L’Association des Petites Villes de France (APVF), présidée par Christophe Bouillon, maire de Barentin, et dont le président délégué est Loïc Hervé, vice-président du Sénat, a pris connaissance des annonces du Président de la République, Emmanuel Macron, lors d’un déplacement dans l’Allier le mercredi 22 avril, pour « simplifier et accélérer la réalisation de 150 projets industriels en France ».

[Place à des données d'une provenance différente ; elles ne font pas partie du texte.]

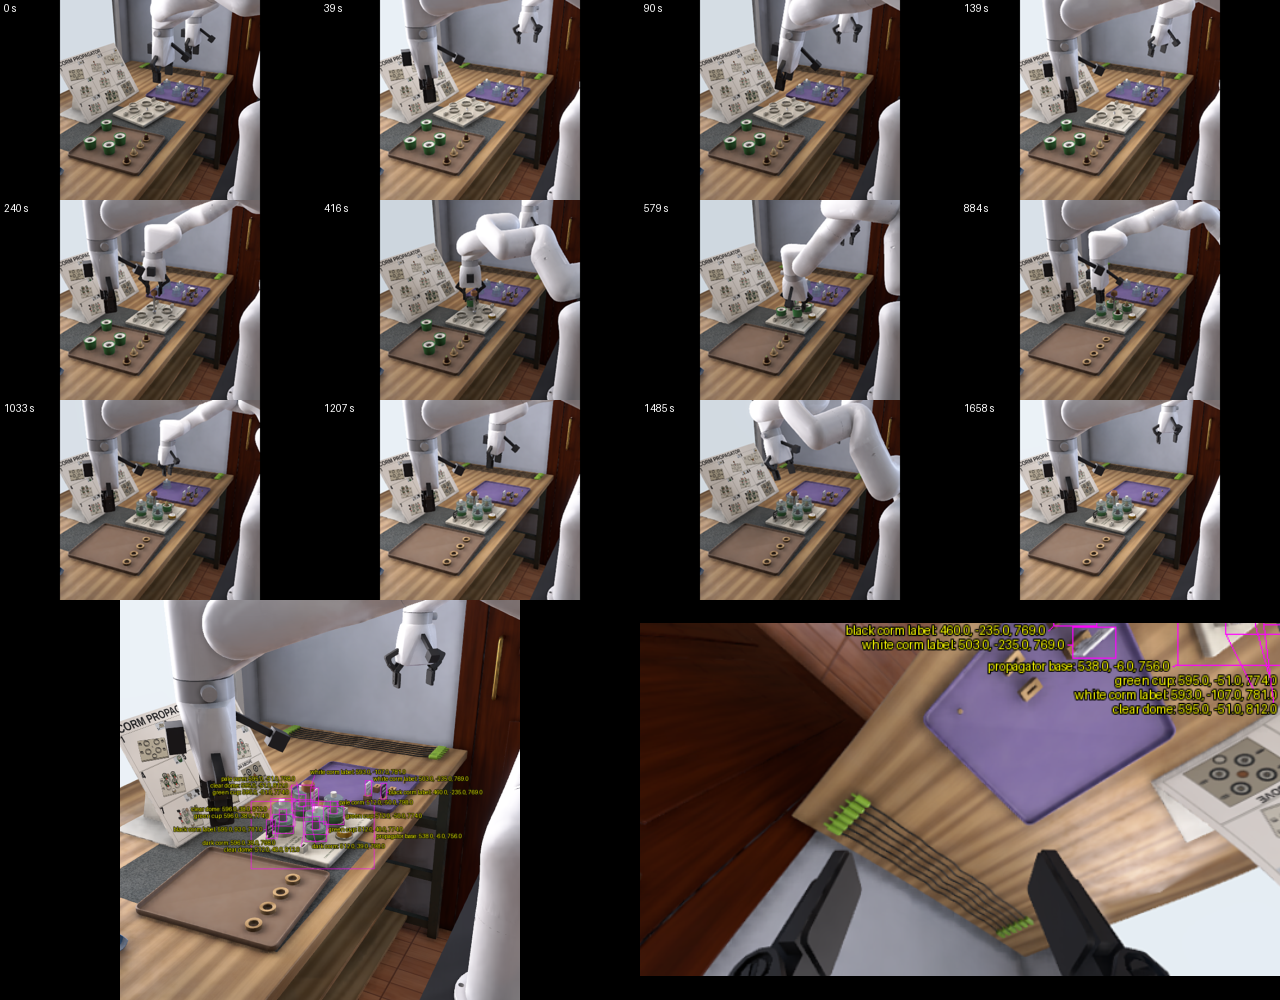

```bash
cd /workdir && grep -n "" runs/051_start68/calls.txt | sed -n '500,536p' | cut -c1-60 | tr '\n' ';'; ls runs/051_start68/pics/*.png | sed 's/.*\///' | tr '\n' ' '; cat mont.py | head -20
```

L’APVF tient tout d’abord à saluer les initiatives en faveur de la simplification présentées par le chef de l’Etat. Ainsi, l’adoption de décrets « contentieux » pour réduire les délais contentieux pour les projets stratégiques devant les Cours administratives d’appel, ou la simplification des évaluations environnementales, correspondent à des demandes de longues dates des maires des petites villes. Il faut à présent accélérer sur ces questions qui font consensus.
D’autres propositions devront faire l’objet de plus amples précisions. Les « dispositifs clefs-en-mains » présentés par le Président de la République, permettant d’identifier et fournir du foncier économique prêt à l’emploi aux entreprises, ne sauraient fonctionner sans la pleine implication des maires, qui sont les élus les mieux placer pour connaître le foncier de leur territoire.
De façon plus générale, l’APVF alerte quant à la tentation d’une réindustrialisation qui se ferait « par le haut ». Le projet de loi de simplification de la vie économique prenait déjà ce parti en retirant de l’objectif de Zéro Artificialisation Nette (ZAN) certains projets d’envergure nationale. Outre la fragilisation du dispositif du ZAN, la méthode pose question : sélectionner au niveau national des projets sans prendre en compte les dynamiques industrielles locales.
L’APVF rappelle que 70% des emplois industriels se situent dans des communes de moins de 20 000 habitants. C’est ce tissu industriel, essentiellement composé de PME et d’ETI qui permettra la réindustrialisation du pays. Dans un contexte de hausse des plans sociaux et de croissance économique atone, l’APVF considère que ce sont ces entreprises qui doivent être soutenus prioritairement.
Ce soutien passe bien sûr, par l’identification de foncier pour les entreprises industrielles. Mais il suppose surtout une politique globale d’attractivité du territoire. Les enjeux de logement, de formation et de mobilité sont les principaux leviers non seulement du développement de l’industrie, mais également d’attractivité de travailleurs qualifiés dans le territoire.
L’APVF appelle ainsi l’Etat, les régions et les intercommunalités à ne plus considérer la politique industrielle comme une politique sectorielle, mais comme le point d’entrée de l’élaboration des projets de territoire. Les projets d’ampleur nationale peuvent servir de locomotive, mais c’est avant tout dans les petites villes que se joue la réussite de la réindustrialisation.